Es martes, y por eso debería de estar instalado en mi calle el mercadillo ambulante y semanal, una caravana de hombres y mujeres sin apenas procedencia, oscuros pasajeros o, como diría Lorca, de piel aceitunada. Nunca sabré si el próximo martes volverán los mismos. Los que sí regresan son los zapatos alineados, las perchas de las que como en una verbena a plena luz del sol cuelgan sujetadores y bragas; también por las tiendas caminan enfundadas en medias o vaqueros una coreografía de hileras de piernas de maniquí, sin cintura, sin busto. Hay también montones de telas que las mujeres hurgan sin que yo pueda imaginar su utilidad. Algunos tenderetes enseñan relojes que brillan con la aureola de su falsedad o el reclamo de sus marcas. Todo junto desafiaría la retentiva visual del Kim de la India: Sartenes, parrillas, ristras de ajos, pantuflas, carretes de hilo, toallas, sábanas y algo que descubro aunque ya había olvidado, ese maravilloso invento que tanto nos ha solucionado en los viajes: un estuche de imperdibles.
Al doblar la esquina, entre un lado y otro del mercadillo quien que no falta es él. Encima de un cajón envuelto de blanco está el hombre, o lo que sea, todo cubierto de blanco, telas o delantales, todos blancos, también el rostro con crema blanca de ignorada procedencia. Tanta blancura le conviene a una figura estática que quiere ser blanca y, a la vez, invisible, o tal vez con una transparencia que todo lo oculta y todo lo dice: soy nada. Soy nadie.
Esta figura, a la que me atrevo a llamar actor, sólo tiene en común con las estatuas de bronce o mármol su apariencia estática. Aquellos monumentos se levantaron en honor de biografías ilustres, aunque con el tiempo el transeúnte las haya olvidado. Por eso dejan de tener apellidos reconocibles ni aun leyendo la placa explicativa. Pero así querían los ciudadanos o sus gobernantes alcanzar algo tan imposible como moldear en piedra o hierro el paso del tiempo. Y ahora parecen estas estatuas cosas tullidas, oxidadas, mancas.

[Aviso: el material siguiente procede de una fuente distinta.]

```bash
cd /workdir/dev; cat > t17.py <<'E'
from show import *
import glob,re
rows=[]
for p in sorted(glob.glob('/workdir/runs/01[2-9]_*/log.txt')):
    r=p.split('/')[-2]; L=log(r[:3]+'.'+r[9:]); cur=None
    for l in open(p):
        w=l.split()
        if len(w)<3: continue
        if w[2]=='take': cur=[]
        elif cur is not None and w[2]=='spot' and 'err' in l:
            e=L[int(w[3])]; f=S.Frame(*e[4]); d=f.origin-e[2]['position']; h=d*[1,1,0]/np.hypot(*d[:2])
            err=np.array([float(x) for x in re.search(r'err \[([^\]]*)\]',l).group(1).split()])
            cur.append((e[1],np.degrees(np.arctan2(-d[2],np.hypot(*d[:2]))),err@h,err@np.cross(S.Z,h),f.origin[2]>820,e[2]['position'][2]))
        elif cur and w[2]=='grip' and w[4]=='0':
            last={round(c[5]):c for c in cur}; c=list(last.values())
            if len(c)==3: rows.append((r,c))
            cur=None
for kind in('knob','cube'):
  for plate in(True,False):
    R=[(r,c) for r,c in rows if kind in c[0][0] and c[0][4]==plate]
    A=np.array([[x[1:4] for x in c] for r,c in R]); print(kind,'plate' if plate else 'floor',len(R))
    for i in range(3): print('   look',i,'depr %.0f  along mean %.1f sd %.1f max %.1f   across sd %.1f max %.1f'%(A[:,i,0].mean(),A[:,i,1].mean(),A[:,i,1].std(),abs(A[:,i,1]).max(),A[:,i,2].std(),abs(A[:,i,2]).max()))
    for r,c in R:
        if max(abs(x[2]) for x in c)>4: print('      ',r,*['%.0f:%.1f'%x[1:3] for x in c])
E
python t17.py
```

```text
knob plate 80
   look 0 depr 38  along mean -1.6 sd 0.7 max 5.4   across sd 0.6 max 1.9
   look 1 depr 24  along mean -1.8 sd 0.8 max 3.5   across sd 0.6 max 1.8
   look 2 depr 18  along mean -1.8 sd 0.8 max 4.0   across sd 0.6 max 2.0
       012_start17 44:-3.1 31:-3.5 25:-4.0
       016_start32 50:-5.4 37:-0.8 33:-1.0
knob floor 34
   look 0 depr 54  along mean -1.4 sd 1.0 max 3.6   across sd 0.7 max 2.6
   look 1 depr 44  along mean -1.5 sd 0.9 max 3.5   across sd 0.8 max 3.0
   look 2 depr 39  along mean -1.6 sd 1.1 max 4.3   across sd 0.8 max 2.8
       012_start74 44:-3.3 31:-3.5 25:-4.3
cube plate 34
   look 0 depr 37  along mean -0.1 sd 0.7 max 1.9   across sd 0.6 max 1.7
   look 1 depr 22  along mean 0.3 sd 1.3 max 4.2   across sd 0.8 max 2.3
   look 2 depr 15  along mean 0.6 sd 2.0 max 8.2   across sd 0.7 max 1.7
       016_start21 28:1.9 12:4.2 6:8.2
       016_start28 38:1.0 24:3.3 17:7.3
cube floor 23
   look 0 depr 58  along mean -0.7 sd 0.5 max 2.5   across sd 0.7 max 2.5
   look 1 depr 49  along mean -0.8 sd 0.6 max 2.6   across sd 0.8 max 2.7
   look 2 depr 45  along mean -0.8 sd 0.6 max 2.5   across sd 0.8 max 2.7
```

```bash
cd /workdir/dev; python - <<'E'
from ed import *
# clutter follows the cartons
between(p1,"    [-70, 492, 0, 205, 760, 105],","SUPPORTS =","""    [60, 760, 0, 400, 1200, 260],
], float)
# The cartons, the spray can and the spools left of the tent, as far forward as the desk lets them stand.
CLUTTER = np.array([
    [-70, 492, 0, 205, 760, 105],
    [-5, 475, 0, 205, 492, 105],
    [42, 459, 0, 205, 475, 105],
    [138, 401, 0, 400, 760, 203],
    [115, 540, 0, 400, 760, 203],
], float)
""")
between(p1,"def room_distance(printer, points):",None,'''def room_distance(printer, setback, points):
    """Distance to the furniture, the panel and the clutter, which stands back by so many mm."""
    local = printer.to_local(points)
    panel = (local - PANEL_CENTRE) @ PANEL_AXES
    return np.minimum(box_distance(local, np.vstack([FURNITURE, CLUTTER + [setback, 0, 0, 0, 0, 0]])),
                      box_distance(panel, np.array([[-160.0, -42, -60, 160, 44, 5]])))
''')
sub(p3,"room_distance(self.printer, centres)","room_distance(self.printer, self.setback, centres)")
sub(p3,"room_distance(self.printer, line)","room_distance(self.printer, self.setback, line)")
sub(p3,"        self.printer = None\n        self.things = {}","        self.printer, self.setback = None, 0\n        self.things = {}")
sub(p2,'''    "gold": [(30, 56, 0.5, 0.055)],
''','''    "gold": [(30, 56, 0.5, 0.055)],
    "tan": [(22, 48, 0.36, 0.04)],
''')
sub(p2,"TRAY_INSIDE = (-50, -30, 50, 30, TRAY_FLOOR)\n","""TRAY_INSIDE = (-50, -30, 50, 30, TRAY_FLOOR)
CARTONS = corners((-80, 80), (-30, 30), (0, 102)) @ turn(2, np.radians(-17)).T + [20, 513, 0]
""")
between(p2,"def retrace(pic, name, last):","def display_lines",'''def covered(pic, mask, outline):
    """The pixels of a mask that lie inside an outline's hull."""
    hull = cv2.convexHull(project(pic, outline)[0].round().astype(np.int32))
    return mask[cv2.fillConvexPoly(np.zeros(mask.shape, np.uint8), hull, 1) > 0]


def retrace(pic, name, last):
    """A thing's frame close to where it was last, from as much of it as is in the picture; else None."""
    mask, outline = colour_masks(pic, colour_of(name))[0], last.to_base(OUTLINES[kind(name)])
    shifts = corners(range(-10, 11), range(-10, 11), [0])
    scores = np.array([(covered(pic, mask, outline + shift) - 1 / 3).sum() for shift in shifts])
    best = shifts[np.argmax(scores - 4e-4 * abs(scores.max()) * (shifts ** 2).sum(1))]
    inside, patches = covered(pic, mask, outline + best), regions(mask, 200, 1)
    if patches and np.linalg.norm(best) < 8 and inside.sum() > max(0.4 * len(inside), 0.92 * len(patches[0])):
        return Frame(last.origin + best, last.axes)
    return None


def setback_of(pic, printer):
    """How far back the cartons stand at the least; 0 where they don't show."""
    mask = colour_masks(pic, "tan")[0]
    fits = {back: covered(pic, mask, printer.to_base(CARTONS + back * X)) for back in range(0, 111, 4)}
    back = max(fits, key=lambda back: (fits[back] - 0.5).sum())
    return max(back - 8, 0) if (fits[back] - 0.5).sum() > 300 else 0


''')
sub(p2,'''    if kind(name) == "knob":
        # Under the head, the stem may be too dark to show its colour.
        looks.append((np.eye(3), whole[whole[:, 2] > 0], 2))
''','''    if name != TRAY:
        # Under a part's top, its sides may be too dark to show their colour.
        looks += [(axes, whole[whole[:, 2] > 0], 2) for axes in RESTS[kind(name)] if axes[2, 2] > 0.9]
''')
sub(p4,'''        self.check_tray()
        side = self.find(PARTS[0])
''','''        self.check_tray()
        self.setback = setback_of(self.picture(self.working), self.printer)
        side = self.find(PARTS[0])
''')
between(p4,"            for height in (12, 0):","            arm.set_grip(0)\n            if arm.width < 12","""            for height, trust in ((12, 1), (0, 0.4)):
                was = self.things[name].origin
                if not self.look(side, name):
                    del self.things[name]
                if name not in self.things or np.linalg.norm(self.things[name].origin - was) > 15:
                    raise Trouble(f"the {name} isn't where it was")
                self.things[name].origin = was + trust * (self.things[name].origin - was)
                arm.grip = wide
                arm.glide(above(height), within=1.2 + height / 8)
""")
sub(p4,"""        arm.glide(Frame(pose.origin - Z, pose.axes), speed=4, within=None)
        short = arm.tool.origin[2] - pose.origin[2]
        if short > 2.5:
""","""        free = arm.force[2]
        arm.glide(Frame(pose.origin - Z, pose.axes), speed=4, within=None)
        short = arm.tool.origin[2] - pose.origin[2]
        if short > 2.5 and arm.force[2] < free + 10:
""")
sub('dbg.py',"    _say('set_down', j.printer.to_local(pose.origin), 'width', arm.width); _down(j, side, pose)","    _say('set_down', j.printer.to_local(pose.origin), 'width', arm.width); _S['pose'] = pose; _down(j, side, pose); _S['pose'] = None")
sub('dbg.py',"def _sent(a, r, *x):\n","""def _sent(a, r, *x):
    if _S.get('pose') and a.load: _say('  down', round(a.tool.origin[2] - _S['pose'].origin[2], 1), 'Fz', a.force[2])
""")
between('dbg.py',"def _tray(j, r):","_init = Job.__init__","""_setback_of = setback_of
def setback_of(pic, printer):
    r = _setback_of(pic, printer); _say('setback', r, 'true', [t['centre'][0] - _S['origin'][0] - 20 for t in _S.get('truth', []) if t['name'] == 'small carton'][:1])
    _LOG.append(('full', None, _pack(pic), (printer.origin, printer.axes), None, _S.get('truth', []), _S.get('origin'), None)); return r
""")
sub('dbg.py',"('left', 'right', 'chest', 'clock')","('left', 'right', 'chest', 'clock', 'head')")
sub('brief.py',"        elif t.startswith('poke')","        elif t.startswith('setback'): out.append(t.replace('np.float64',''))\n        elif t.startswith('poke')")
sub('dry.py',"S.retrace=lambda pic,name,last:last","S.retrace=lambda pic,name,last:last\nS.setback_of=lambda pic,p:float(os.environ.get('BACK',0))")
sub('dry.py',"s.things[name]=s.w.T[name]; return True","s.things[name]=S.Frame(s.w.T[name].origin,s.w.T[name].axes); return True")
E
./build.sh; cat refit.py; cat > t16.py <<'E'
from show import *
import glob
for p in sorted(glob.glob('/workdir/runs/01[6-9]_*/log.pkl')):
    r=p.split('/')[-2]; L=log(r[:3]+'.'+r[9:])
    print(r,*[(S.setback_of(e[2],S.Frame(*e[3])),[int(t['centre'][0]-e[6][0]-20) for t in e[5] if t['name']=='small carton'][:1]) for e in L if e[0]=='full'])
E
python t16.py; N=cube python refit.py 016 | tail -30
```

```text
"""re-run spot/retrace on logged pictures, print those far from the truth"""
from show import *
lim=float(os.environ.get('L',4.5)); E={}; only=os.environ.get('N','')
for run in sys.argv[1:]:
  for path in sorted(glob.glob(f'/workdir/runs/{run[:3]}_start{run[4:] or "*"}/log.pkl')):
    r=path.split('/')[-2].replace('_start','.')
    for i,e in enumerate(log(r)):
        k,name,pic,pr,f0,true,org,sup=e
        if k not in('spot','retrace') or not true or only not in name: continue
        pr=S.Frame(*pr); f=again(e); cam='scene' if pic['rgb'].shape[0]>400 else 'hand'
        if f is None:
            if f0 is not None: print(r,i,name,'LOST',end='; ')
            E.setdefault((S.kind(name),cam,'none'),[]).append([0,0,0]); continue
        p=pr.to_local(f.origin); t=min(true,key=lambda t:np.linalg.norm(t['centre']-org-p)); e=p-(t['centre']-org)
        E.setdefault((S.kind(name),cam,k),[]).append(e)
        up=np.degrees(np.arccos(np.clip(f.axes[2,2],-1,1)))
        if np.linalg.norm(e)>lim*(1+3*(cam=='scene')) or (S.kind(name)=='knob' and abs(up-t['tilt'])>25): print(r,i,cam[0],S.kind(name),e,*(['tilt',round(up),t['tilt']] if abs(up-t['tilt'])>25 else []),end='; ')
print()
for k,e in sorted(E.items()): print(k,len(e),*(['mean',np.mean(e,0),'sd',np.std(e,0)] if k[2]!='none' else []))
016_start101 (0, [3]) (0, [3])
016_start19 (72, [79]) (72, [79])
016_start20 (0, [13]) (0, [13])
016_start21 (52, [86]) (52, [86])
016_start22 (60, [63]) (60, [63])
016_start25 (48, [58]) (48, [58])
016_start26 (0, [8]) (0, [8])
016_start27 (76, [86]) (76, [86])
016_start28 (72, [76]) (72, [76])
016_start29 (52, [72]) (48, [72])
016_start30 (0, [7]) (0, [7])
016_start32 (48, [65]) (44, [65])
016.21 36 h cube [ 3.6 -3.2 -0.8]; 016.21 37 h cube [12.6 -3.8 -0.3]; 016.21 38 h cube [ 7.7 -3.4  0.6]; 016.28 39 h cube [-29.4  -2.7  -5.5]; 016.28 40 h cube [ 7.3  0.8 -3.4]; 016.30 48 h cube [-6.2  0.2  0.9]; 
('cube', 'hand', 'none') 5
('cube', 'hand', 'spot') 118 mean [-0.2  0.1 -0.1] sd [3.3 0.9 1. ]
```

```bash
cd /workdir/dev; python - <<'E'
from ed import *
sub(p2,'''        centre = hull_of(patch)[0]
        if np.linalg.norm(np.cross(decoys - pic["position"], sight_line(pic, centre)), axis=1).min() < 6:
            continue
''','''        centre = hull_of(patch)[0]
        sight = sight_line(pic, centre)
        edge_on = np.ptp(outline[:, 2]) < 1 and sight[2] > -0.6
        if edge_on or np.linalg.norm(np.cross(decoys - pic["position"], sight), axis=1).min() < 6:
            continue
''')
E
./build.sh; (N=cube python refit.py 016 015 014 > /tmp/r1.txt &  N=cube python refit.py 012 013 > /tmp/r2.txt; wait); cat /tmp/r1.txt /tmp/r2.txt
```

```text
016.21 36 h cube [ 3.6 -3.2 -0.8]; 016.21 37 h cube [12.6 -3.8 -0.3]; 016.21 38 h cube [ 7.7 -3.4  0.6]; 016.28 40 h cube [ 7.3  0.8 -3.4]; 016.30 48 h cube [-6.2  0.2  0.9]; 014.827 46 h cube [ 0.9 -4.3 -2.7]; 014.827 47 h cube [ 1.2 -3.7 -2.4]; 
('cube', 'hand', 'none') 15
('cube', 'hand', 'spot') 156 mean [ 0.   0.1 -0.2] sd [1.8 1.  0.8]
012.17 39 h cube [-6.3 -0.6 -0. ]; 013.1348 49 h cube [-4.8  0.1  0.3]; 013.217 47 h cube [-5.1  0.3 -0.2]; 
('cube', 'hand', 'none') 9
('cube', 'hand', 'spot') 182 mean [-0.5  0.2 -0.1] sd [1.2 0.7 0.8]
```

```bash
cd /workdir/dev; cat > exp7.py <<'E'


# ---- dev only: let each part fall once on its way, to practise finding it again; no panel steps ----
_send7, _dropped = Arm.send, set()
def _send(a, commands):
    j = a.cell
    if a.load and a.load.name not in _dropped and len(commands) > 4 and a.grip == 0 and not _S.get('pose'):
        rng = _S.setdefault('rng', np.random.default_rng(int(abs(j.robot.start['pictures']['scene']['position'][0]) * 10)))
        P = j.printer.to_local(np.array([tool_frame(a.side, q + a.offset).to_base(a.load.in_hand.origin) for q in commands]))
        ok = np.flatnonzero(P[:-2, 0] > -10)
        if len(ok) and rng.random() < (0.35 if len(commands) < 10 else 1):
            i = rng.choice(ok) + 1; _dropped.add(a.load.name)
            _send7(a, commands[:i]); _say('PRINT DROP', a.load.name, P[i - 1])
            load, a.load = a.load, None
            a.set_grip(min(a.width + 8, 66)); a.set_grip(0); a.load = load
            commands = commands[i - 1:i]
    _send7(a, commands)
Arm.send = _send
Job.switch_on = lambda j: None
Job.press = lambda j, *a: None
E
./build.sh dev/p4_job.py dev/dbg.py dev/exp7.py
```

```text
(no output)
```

En cuanto al blanco hombre, o lo que sea, no aspira a la historia sino al anonimato. Como un trapecista o acróbata de circo, toda su maravilla consiste en sostener quieto y durante mucho tiempo un cuerpo, un brazo, un gesto, pero todo sin nombre. Mientras, en un 23 de febrero en algún lugar están celebrando, entre alegría y nostalgia, aquel golpe de estado, o lo que sea. En mis calles también está un mercadillo parecido. O debería estar, pero nada hay por la pandemia; nadie hay.
O sí: el hombre en blanco está. Con la blanca túnica que le hace invisible. O inalcanzable: ahora pienso que se cubre de blanco como si fuera un guardapolvo que le defiende del ruido de gentes que pasan sin verlo.
Yo mismo, cuando estoy lejos, me pregunto no ya si lo he soñado sino algo que preocupa más: ¿dónde estará nadie?